On Monday, the US military announced that the focus of its air campaign against the "Islamic State" (IS) would remain the protection of Washington's own interests and providing humanitarian assistance.

Lieutenant General William Mayville told reporters at the Pentagon that there were no immediate plans to engage in a more offensive strategy against IS.

"There are no plans to expand the current air campaign beyond the current self- defense activities," Mayville told reporters at the Pentagon.

"We are right now gripped by the immediacy of the crisis, and our focus right now is to provide immediate relief to those that are suffering," Mayville said.

President Barack Obama said last week that he had authorized two military air missions in Iraq: the protection of US interests in the Kurdish city of Irbil and the defense and provision of assistance to the Yazidi religious minority in the Sinjar region (pictured).

"We are looking at the effect that we're having on those fixed sites, those ISIL sites laying siege, and we are trying to reduce that threat," Mayville said, using the acronym for IS's former full name, the Islamic State in Iraq and the Levant. "And, for the near term, that's going to be our focus."

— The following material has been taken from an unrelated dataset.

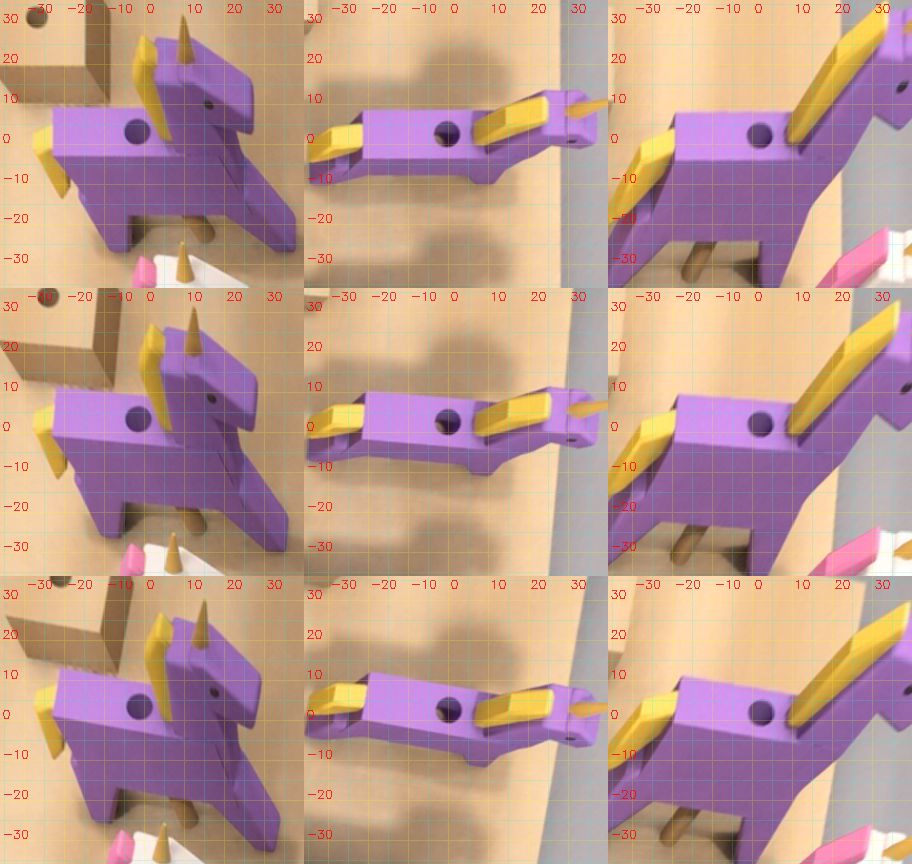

Mayville added that airstrikes over the past four daya had done little to seriously damage IS, although they had slowed the group's advance.

"I don't want to say that we have effectively contained or have broken the momentum of the (militants)," Mayville said.

Weapons supplied to Peshmerga

Earlier on Monday, a spokesperson from the US State Department had confirmed that arms and ammunition were being urgently shipped to Iraqi Kurdish forces.

"We're working with the government of Iraq to increasingly and very quickly get urgently needed arms to the Kurds," State Department spokeswoman Marie Harf told the TV news channel CNN, according to a report by the news agency AFP.

Harf added that the effort had been under way since last week, but did not specify which US agency was leading the charge or give details of the weapons that were sent. Separately, another State Department spokeswoman, Jen Psaki, said the US was working with authorities in Baghdad to speed up deliveries of "badly needed arms" to Kurdish forces in the north.

The Kurdish region's president, Massoud Barzani, had called for support with weapons to help Peshmerga forces in their fight against the IS group.

On Monday, IS fighters were reported to have taken control of the town of Jalawla, northeast of Baghdad, following fighting with Kurdish troops.

European leaders have also recommended that weapons be given to the Iraqi Kurds, with French Foreign Minister Laurent Fabius calling Monday for a response from the EU to the requests for help. There were similar sentiments from Italy's foreign minister, Federica Mogherini. However, German government spokesman Steffen Seibert said the government had a principle of not exporting arms to war or conflict zones. An emergency meeting of ambassadors from the EU's 28 member countries about the security situations in Iraq, Gaza and Ukraine is planned for Tuesday.

IS has taken over large swaths of Iraq and Syria in the past two months, declaring a "caliphate" in the area under its control.